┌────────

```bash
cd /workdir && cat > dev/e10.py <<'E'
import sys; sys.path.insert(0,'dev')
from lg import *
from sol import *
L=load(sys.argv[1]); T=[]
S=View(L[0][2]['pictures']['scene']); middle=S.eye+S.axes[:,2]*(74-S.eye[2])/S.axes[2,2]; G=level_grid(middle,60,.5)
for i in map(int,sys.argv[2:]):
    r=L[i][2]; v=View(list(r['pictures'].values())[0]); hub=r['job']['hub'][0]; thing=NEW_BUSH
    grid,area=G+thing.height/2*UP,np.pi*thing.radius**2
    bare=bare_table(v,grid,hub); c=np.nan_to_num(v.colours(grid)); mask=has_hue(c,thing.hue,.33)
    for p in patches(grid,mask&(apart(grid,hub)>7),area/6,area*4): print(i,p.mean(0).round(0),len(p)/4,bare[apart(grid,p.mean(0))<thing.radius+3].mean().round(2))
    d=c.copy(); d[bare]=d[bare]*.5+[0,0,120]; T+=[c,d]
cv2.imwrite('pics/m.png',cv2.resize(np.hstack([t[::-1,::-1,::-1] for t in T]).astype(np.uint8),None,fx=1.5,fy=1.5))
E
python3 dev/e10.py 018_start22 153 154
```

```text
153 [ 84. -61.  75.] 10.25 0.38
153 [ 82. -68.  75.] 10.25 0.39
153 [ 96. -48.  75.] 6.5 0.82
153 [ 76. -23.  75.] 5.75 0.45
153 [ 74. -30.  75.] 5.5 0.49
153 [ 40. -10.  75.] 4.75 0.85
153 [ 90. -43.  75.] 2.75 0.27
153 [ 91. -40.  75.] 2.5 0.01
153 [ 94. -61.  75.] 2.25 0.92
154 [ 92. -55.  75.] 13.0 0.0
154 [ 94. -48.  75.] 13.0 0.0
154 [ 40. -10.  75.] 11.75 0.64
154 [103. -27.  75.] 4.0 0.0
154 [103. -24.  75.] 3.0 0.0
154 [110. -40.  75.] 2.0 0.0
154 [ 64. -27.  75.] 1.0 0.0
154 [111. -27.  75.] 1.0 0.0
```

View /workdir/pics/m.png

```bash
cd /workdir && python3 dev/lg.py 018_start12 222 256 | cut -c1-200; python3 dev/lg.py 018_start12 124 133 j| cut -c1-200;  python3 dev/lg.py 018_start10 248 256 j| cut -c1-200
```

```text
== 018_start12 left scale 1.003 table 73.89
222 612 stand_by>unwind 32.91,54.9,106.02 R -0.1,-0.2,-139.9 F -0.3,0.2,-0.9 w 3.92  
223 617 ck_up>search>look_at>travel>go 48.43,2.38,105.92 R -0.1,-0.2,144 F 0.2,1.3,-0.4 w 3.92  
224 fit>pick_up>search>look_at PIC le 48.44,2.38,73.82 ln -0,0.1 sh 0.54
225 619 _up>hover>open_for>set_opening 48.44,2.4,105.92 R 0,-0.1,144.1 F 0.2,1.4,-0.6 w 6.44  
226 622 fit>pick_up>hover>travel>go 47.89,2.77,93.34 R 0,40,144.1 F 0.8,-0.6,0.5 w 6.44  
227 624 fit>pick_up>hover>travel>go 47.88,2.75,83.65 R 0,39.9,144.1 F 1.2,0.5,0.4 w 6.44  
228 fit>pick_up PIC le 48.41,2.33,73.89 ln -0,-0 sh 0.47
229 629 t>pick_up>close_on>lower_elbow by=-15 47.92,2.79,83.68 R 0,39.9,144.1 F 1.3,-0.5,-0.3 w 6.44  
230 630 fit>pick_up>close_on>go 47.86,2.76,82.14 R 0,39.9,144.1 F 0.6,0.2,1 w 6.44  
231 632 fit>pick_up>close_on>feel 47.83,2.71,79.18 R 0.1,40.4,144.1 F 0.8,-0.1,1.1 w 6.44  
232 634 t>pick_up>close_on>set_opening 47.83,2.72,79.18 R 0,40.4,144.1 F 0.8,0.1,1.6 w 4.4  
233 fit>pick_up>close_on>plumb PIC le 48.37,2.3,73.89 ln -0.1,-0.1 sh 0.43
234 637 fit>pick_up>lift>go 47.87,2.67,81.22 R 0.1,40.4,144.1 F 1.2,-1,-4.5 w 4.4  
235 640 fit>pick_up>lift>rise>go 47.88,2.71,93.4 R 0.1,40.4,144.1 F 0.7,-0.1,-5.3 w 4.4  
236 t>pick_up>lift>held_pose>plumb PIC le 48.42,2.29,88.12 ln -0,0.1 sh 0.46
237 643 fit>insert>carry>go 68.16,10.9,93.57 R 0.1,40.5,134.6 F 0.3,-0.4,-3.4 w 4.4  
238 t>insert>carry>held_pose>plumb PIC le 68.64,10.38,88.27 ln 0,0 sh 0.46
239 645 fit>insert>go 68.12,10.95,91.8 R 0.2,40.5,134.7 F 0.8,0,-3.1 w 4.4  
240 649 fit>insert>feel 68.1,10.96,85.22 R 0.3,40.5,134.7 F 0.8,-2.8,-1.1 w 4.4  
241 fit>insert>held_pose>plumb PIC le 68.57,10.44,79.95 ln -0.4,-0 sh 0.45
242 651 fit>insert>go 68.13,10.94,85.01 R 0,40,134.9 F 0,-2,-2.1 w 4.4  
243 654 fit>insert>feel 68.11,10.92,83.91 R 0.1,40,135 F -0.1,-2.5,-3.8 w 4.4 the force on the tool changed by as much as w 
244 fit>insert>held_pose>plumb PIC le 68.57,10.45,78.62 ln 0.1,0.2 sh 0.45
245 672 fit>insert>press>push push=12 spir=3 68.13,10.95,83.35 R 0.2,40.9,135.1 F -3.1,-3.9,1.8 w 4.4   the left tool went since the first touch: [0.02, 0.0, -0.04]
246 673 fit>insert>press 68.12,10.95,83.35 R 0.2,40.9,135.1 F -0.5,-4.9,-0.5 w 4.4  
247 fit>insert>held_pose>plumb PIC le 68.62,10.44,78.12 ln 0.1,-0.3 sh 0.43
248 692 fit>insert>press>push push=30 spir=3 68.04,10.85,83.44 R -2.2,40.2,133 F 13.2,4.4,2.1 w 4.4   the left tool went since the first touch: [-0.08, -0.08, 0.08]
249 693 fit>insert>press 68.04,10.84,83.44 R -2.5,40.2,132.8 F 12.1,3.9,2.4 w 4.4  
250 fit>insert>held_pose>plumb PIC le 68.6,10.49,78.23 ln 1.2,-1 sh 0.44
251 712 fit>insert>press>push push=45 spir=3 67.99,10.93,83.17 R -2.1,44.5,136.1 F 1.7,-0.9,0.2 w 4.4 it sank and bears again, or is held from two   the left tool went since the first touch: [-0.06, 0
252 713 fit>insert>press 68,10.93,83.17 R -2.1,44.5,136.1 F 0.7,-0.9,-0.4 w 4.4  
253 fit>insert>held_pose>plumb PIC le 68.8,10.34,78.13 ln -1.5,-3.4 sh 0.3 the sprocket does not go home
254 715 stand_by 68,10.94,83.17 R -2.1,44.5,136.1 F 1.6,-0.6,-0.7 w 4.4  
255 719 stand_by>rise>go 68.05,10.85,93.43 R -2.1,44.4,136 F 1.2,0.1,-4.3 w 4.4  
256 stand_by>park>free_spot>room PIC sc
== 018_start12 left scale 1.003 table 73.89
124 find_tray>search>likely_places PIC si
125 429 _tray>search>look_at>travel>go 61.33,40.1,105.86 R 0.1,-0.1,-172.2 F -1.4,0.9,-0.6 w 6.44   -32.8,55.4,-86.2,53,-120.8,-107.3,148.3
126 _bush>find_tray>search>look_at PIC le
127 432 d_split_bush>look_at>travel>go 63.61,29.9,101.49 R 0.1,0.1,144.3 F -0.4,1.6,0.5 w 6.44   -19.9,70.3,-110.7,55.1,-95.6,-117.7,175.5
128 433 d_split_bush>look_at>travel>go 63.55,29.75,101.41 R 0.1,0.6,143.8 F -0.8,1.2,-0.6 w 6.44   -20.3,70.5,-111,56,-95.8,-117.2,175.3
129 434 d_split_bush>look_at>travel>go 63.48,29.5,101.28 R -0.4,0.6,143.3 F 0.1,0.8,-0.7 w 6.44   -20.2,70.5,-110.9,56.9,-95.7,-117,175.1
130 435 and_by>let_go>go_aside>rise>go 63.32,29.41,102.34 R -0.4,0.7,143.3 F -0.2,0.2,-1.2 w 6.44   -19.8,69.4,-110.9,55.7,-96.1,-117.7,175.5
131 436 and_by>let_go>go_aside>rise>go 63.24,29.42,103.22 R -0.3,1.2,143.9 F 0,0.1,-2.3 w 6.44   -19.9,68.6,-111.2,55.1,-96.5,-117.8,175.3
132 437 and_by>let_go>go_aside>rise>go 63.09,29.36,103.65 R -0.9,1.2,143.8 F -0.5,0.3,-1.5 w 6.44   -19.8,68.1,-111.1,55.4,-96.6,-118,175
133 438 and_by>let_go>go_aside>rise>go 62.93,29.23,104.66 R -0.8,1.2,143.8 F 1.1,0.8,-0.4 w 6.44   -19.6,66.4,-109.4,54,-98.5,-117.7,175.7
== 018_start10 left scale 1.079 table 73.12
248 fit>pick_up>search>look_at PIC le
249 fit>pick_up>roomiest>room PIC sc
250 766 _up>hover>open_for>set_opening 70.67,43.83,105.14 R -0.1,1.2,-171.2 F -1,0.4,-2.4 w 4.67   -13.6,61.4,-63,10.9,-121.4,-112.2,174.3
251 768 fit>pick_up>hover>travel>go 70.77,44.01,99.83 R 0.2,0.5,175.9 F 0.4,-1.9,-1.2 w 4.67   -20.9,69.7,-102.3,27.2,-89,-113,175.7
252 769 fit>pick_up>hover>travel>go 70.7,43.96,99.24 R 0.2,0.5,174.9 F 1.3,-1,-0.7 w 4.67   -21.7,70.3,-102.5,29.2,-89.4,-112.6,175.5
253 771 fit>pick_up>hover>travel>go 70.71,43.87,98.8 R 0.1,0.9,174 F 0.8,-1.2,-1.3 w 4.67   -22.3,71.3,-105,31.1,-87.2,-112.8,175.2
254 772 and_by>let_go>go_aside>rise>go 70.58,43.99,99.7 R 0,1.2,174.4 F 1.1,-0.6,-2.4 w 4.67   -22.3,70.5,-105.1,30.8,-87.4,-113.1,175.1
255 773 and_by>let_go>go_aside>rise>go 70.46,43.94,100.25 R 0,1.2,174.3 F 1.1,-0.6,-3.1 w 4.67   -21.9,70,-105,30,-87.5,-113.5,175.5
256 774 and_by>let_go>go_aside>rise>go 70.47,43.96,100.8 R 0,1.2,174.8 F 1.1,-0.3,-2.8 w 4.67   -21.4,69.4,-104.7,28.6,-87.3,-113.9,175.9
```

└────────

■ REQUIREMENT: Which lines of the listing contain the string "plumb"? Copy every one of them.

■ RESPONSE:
233 fit>pick_up>close_on>plumb PIC le 48.37,2.3,73.89 ln -0.1,-0.1 sh 0.43
236 t>pick_up>lift>held_pose>plumb PIC le 48.42,2.29,88.12 ln -0,0.1 sh 0.46
238 t>insert>carry>held_pose>plumb PIC le 68.64,10.38,88.27 ln 0,0 sh 0.46
241 fit>insert>held_pose>plumb PIC le 68.57,10.44,79.95 ln -0.4,-0 sh 0.45
244 fit>insert>held_pose>plumb PIC le 68.57,10.45,78.62 ln 0.1,0.2 sh 0.45
247 fit>insert>held_pose>plumb PIC le 68.62,10.44,78.12 ln 0.1,-0.3 sh 0.43
250 fit>insert>held_pose>plumb PIC le 68.6,10.49,78.23 ln 1.2,-1 sh 0.44
253 fit>insert>held_pose>plumb PIC le 68.8,10.34,78.13 ln -1.5,-3.4 sh 0.3 the sprocket does not go home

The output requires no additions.